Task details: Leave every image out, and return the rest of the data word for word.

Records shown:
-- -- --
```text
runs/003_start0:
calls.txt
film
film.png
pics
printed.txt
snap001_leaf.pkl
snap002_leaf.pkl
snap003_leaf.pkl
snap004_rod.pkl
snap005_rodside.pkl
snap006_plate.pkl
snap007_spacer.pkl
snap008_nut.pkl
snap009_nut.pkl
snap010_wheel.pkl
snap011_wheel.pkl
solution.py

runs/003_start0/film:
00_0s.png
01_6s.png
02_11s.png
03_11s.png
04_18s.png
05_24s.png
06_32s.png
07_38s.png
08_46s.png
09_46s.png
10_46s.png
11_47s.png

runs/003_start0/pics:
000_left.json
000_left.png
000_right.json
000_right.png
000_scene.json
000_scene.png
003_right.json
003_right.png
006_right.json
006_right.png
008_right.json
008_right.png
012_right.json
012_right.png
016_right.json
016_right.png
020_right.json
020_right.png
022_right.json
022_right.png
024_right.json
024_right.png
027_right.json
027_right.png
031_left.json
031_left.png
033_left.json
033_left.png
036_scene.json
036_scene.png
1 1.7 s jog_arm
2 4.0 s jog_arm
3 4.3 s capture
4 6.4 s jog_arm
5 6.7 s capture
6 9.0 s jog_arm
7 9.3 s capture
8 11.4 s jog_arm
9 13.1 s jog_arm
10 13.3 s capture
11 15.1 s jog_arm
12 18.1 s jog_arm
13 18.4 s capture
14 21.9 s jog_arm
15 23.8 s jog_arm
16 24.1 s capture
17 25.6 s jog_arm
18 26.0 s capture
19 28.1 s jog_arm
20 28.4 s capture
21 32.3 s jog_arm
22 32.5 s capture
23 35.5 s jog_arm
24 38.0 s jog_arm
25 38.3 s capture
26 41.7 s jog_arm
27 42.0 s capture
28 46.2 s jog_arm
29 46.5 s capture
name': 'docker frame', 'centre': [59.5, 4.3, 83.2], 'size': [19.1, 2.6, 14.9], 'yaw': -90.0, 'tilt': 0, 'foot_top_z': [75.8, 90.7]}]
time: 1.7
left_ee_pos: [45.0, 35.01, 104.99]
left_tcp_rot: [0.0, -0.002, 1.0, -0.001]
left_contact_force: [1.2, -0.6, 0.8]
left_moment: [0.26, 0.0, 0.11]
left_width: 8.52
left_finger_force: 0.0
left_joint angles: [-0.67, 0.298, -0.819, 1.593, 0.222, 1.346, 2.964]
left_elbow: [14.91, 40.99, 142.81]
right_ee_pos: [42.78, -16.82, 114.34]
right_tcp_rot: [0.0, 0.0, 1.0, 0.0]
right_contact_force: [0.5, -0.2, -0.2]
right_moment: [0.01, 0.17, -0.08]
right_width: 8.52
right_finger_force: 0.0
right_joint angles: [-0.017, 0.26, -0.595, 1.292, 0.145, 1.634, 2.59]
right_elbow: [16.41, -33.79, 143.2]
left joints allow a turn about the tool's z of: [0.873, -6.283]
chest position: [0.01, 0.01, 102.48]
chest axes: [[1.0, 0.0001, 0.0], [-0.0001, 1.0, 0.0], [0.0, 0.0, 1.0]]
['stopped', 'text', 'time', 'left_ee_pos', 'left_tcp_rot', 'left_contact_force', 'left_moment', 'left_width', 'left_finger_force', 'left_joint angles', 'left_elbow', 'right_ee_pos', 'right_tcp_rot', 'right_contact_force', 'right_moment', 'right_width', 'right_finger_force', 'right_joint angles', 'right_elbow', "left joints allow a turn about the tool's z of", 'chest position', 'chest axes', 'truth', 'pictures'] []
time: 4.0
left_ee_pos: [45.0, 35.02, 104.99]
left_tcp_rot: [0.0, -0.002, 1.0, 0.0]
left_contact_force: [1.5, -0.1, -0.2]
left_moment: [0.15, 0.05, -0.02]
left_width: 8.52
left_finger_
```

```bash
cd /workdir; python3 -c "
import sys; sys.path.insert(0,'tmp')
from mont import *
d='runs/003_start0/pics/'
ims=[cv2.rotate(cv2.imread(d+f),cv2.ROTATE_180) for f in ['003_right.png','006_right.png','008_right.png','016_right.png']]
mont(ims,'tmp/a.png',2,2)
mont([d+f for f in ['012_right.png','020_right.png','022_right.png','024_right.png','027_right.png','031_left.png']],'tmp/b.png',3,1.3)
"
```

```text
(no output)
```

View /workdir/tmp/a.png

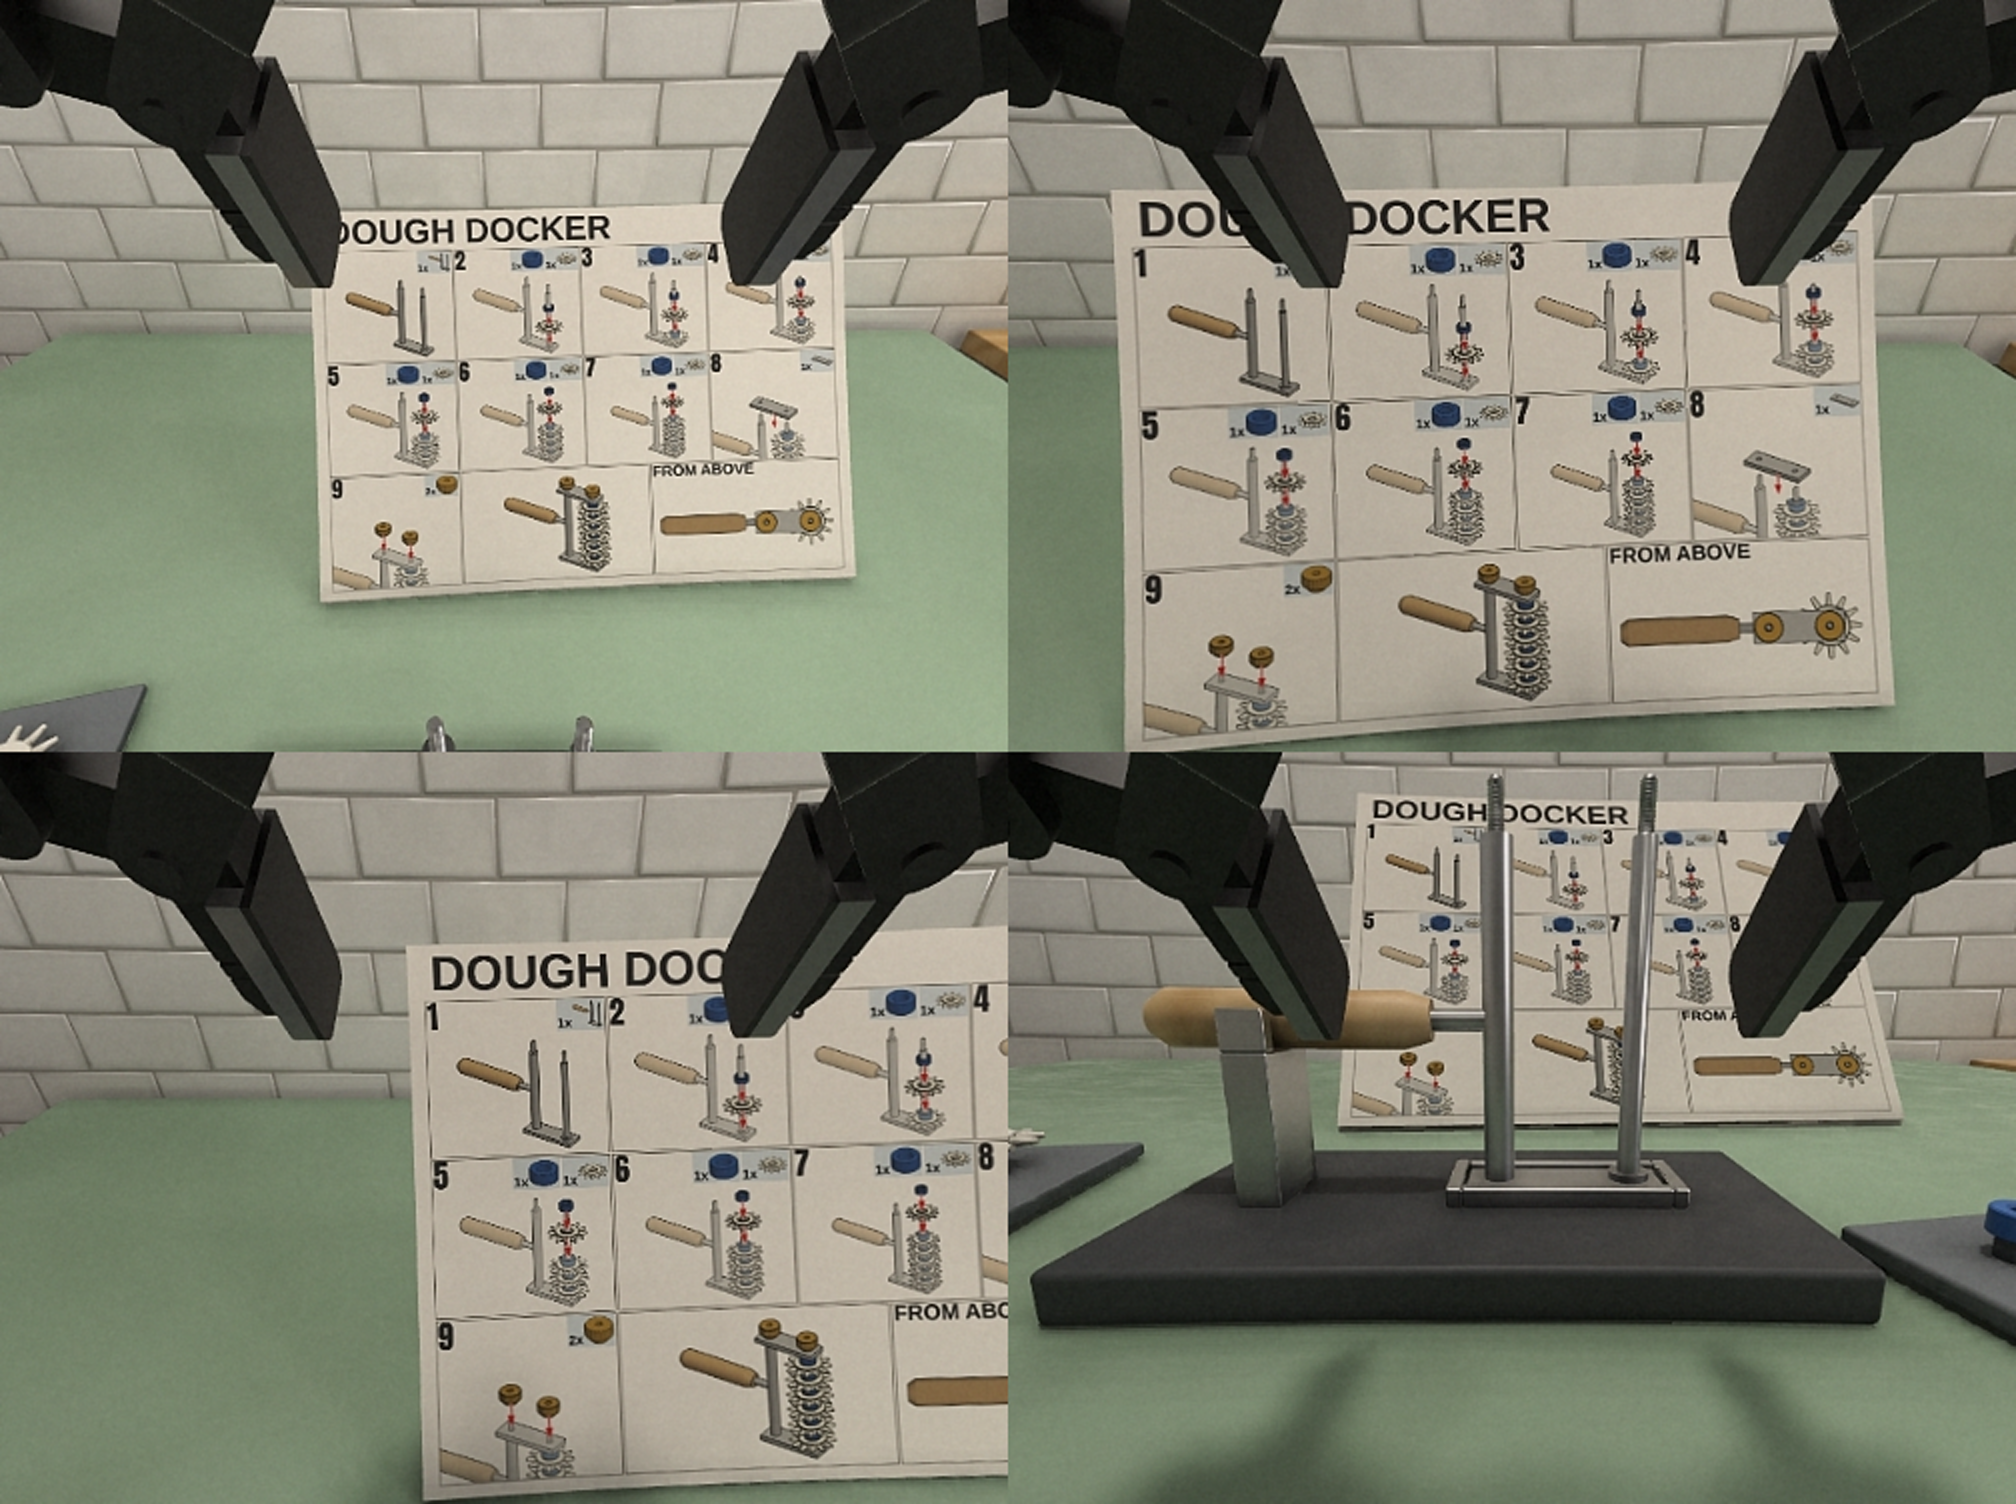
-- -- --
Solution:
```text
runs/003_start0:
calls.txt
film
film.png
pics
printed.txt
snap001_leaf.pkl
snap002_leaf.pkl
snap003_leaf.pkl
snap004_rod.pkl
snap005_rodside.pkl
snap006_plate.pkl
snap007_spacer.pkl
snap008_nut.pkl
snap009_nut.pkl
snap010_wheel.pkl
snap011_wheel.pkl
solution.py

runs/003_start0/film:
00_0s.png
01_6s.png
02_11s.png
03_11s.png
04_18s.png
05_24s.png
06_32s.png
07_38s.png
08_46s.png
09_46s.png
10_46s.png
11_47s.png

runs/003_start0/pics:
000_left.json
000_left.png
000_right.json
000_right.png
000_scene.json
000_scene.png
003_right.json
003_right.png
006_right.json
006_right.png
008_right.json
008_right.png
012_right.json
012_right.png
016_right.json
016_right.png
020_right.json
020_right.png
022_right.json
022_right.png
024_right.json
024_right.png
027_right.json
027_right.png
031_left.json
031_left.png
033_left.json
033_left.png
036_scene.json
036_scene.png
1 1.7 s jog_arm
2 4.0 s jog_arm
3 4.3 s capture
4 6.4 s jog_arm
5 6.7 s capture
6 9.0 s jog_arm
7 9.3 s capture
8 11.4 s jog_arm
9 13.1 s jog_arm
10 13.3 s capture
11 15.1 s jog_arm
12 18.1 s jog_arm
13 18.4 s capture
14 21.9 s jog_arm
15 23.8 s jog_arm
16 24.1 s capture
17 25.6 s jog_arm
18 26.0 s capture
19 28.1 s jog_arm
20 28.4 s capture
21 32.3 s jog_arm
22 32.5 s capture
23 35.5 s jog_arm
24 38.0 s jog_arm
25 38.3 s capture
26 41.7 s jog_arm
27 42.0 s capture
28 46.2 s jog_arm
29 46.5 s capture
name': 'docker frame', 'centre': [59.5, 4.3, 83.2], 'size': [19.1, 2.6, 14.9], 'yaw': -90.0, 'tilt': 0, 'foot_top_z': [75.8, 90.7]}]
time: 1.7
left_ee_pos: [45.0, 35.01, 104.99]
left_tcp_rot: [0.0, -0.002, 1.0, -0.001]
left_contact_force: [1.2, -0.6, 0.8]
left_moment: [0.26, 0.0, 0.11]
left_width: 8.52
left_finger_force: 0.0
left_joint angles: [-0.67, 0.298, -0.819, 1.593, 0.222, 1.346, 2.964]
left_elbow: [14.91, 40.99, 142.81]
right_ee_pos: [42.78, -16.82, 114.34]
right_tcp_rot: [0.0, 0.0, 1.0, 0.0]
right_contact_force: [0.5, -0.2, -0.2]
right_moment: [0.01, 0.17, -0.08]
right_width: 8.52
right_finger_force: 0.0
right_joint angles: [-0.017, 0.26, -0.595, 1.292, 0.145, 1.634, 2.59]
right_elbow: [16.41, -33.79, 143.2]
left joints allow a turn about the tool's z of: [0.873, -6.283]
chest position: [0.01, 0.01, 102.48]
chest axes: [[1.0, 0.0001, 0.0], [-0.0001, 1.0, 0.0], [0.0, 0.0, 1.0]]
['stopped', 'text', 'time', 'left_ee_pos', 'left_tcp_rot', 'left_contact_force', 'left_moment', 'left_width', 'left_finger_force', 'left_joint angles', 'left_elbow', 'right_ee_pos', 'right_tcp_rot', 'right_contact_force', 'right_moment', 'right_width', 'right_finger_force', 'right_joint angles', 'right_elbow', "left joints allow a turn about the tool's z of", 'chest position', 'chest axes', 'truth', 'pictures'] []
time: 4.0
left_ee_pos: [45.0, 35.02, 104.99]
left_tcp_rot: [0.0, -0.002, 1.0, 0.0]
left_contact_force: [1.5, -0.1, -0.2]
left_moment: [0.15, 0.05, -0.02]
left_width: 8.52
left_finger_
```

```bash
cd /workdir; python3 -c "
import sys; sys.path.insert(0,'tmp')
from mont import *
d='runs/003_start0/pics/'
ims=[cv2.rotate(cv2.imread(d+f),cv2.ROTATE_180) for f in ['003_right.png','006_right.png','008_right.png','016_right.png']]
mont(ims,'tmp/a.png',2,2)
mont([d+f for f in ['012_right.png','020_right.png','022_right.png','024_right.png','027_right.png','031_left.png']],'tmp/b.png',3,1.3)
"
```

```text
(no output)
```

View /workdir/tmp/a.png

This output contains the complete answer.